KICGPT: Large Language Model with Knowledge in Context for Knowledge Graph Completion
This addresses the long-tail entity issue in knowledge graph completion for downstream applications, but it is incremental as it builds on existing triple-based and text-based methods.
The paper tackled the problem of knowledge graph completion by proposing KICGPT, a framework that integrates a large language model with a triple-based retriever using in-context learning, which achieved effectiveness on benchmark datasets with smaller training overhead and no finetuning.
Knowledge Graph Completion (KGC) is crucial for addressing knowledge graph incompleteness and supporting downstream applications. Many models have been proposed for KGC. They can be categorized into two main classes: triple-based and text-based approaches. Triple-based methods struggle with long-tail entities due to limited structural information and imbalanced entity distributions. Text-based methods alleviate this issue but require costly training for language models and specific finetuning for knowledge graphs, which limits their efficiency.
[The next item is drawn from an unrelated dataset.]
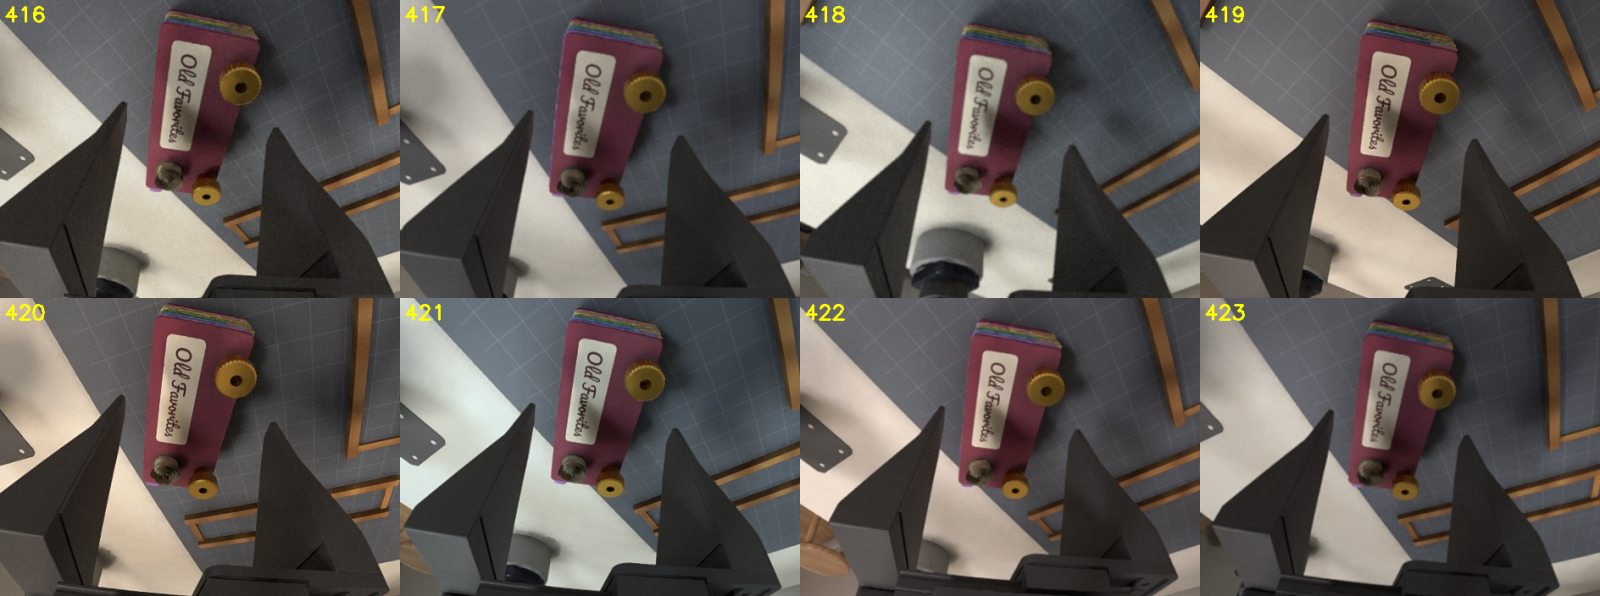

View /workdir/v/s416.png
To alleviate these limitations, in this paper, we propose KICGPT, a framework that integrates a large language model (LLM) and a triple-based KGC retriever. It alleviates the long-tail problem without incurring additional training overhead. KICGPT uses an in-context learning strategy called Knowledge Prompt, which encodes structural knowledge into demonstrations to guide the LLM. Empirical results on benchmark datasets demonstrate the effectiveness of KICGPT with smaller training overhead and no finetuning.